School of Medicine, Tulane University, New Orleans, Louisiana, USA.
World Neurosurg. 2021 Mar;147:e98-e104. doi: 10.1016/j.wneu.2020.11.139. Epub 2020 Dec 1.
Older patients have a higher risk for poor neurological outcomes following aneurysmal subarachnoid hemorrhage (aSAH). This study compared functional independence in older versus younger patients with aSAH and compared endovascular coiling with microsurgical clipping in the older cohort.
Patients enrolled in the Barrow Ruptured Aneurysm Trial (BRAT) with confirmed aSAH were analyzed. Patients were grouped by age: older (≥65 years old) or younger (<65 years old). The primary outcome analyzed was functional independence at long-term follow-up, defined as Barthel index >80 at 6-year follow-up.
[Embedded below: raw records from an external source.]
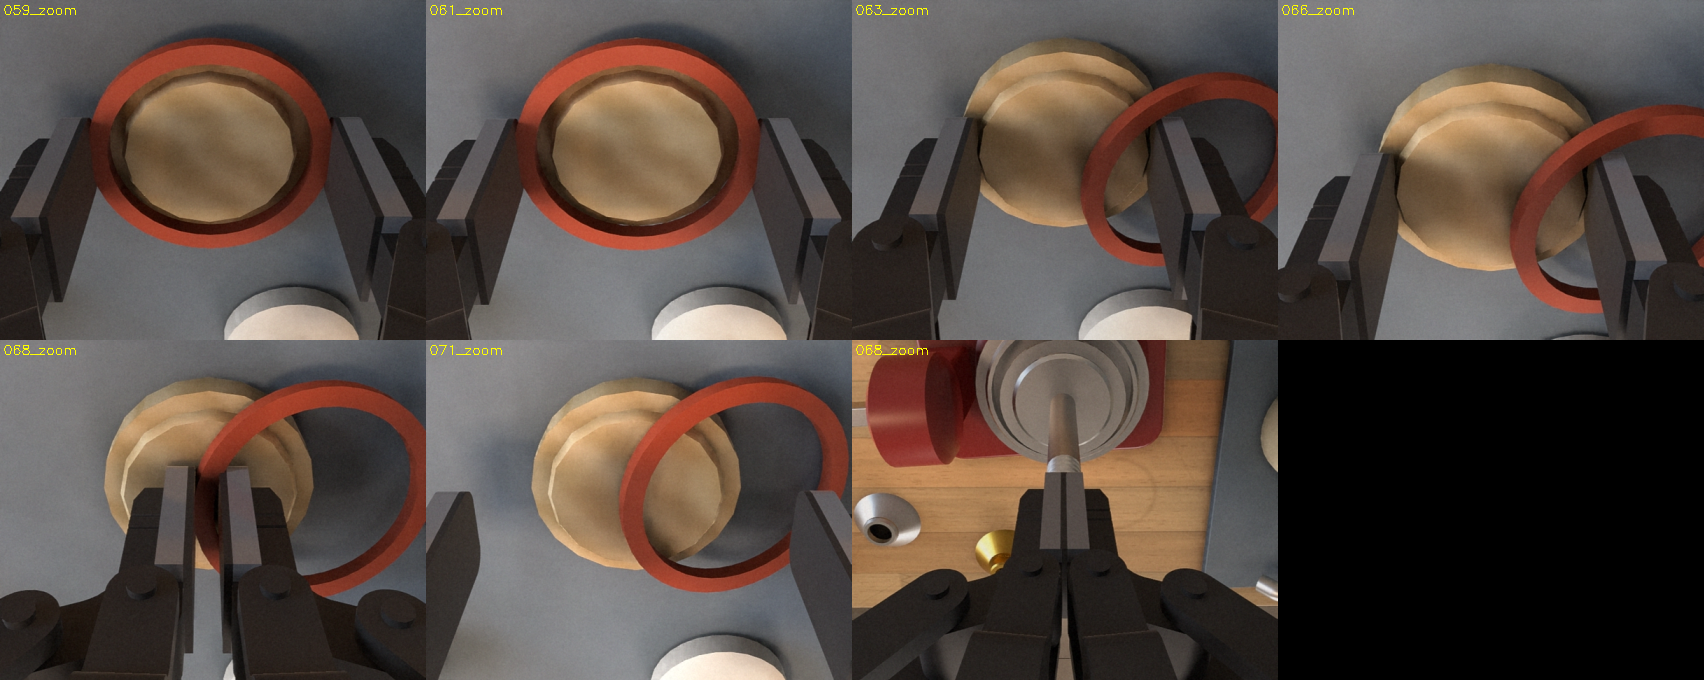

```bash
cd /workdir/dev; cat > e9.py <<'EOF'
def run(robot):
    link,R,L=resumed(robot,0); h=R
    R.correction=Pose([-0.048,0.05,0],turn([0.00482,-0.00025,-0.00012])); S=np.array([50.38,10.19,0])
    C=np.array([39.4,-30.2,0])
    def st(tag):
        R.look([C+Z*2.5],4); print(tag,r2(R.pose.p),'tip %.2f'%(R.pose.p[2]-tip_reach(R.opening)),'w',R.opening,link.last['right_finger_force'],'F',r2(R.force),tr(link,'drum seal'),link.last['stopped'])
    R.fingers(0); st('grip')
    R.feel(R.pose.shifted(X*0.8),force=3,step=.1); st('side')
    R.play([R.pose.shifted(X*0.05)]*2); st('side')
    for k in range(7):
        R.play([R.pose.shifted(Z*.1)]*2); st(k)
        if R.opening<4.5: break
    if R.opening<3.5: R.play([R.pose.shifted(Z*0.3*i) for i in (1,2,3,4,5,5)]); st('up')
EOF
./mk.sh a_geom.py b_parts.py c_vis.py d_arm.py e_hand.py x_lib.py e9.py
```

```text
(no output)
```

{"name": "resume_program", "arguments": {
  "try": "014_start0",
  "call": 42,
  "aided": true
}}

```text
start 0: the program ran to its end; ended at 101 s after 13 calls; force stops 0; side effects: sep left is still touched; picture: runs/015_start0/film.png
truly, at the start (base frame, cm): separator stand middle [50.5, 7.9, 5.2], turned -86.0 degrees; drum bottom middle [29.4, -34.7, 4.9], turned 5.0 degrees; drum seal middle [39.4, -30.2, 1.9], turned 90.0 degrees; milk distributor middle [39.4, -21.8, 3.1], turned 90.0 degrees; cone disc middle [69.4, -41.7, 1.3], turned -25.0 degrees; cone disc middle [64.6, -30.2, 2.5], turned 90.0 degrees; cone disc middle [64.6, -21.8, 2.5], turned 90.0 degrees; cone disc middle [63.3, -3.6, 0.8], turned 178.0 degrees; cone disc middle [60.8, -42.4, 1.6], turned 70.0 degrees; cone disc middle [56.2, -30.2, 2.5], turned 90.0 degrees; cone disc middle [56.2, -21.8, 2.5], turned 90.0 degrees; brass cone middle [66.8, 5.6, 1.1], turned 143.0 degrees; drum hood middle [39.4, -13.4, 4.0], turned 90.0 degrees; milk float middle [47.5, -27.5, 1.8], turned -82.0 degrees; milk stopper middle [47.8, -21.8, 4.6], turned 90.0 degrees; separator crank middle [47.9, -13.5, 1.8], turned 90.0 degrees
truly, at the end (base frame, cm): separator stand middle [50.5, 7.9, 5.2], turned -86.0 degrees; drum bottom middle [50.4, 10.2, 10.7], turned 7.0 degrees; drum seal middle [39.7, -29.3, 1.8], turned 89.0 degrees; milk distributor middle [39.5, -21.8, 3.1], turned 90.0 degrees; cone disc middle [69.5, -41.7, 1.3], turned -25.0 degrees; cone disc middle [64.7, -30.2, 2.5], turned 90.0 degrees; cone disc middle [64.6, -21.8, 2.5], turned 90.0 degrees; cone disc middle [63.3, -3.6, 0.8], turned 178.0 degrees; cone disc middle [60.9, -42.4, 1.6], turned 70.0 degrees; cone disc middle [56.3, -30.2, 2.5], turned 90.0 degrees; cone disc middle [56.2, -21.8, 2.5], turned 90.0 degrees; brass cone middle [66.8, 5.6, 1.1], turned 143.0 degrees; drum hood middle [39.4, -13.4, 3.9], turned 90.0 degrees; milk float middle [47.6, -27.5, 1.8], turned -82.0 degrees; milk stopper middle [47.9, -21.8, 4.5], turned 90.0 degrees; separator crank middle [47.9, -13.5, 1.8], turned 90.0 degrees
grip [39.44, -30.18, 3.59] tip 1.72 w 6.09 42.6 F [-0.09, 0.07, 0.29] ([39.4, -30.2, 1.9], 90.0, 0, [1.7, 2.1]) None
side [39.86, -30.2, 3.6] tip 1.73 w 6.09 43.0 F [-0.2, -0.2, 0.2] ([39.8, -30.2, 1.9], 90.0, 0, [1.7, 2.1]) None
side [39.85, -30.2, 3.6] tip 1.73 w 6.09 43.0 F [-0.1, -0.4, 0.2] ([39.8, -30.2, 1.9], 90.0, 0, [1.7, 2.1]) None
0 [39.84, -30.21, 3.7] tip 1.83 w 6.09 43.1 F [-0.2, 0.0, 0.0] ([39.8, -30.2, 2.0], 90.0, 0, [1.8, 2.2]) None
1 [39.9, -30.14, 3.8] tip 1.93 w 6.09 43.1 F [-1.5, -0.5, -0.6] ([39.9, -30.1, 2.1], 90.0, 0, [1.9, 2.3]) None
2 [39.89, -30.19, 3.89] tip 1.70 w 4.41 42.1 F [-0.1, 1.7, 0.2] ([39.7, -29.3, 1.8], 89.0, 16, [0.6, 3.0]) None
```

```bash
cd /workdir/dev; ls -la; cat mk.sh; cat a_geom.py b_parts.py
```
A second analysis was performed comparing functional independence in older patients treated with endovascular coiling versus microsurgical clipping.
Of 405 patients with aSAH enrolled in BRAT, 77 (19%) were ≥65 years old, and 328 (81%) were <65 years old. A lower percentage of older versus younger patients was functionally independent (Barthel index >80) at 6-year follow-up (42.0% [29/69] vs. 82.2% [217/264]; P < 0.001). A higher percentage of younger patients (69.7% [184/264]) had good neurological outcomes (modified Rankin Scale score <3) at 6-year follow-up compared with older patients (31.9% [22/69]; P < 0.001). A greater percentage of older patients treated with microsurgical clipping (51.0% [18/47]) versus endovascular coiling (22.7% [5/22]) had functional independence at 6-year follow-up (P < 0.04).
Patients ≥65 years old with aSAH are at increased risk for poor neurological outcomes compared with younger patients. Greater independence was observed in older patients after microsurgical clipping than after endovascular coiling at long-term follow-up.
老年患者在蛛网膜下腔出血(aSAH)后发生神经功能不良结局的风险较高。本研究比较了老年与年轻 aSAH 患者的功能独立性,并比较了老年患者中血管内介入治疗与显微手术夹闭的效果。
分析了参与巴罗破裂性动脉瘤试验(BRAT)且确诊为 aSAH 的患者。患者按年龄分组:老年(≥65 岁)或年轻(<65 岁)。主要分析的结果是长期随访时的功能独立性,定义为 6 年随访时巴氏指数>80。还进行了第二项分析,比较了血管内介入治疗与显微手术夹闭治疗的老年患者的功能独立性。
BRAT 共纳入 405 例 aSAH 患者,77 例(19%)≥65 岁,328 例(81%)<65 岁。在 6 年随访时,老年患者的功能独立性(巴氏指数>80)比例低于年轻患者(42.0%[29/69] vs. 82.2%[217/264];P<0.001)。在 6 年随访时,年轻患者的良好神经功能结局(改良 Rankin 量表评分<3)比例(69.7%[184/264])高于老年患者(31.9%[22/69];P<0.001)。接受显微手术夹闭的老年患者(51.0%[18/47])比接受血管内介入治疗的老年患者(22.7%[5/22])在 6 年随访时功能独立性更高(P<0.04)。
与年轻患者相比,年龄≥65 岁的 aSAH 患者神经功能不良结局风险更高。在长期随访中,接受显微手术夹闭的老年患者比接受血管内介入治疗的患者具有更高的独立性。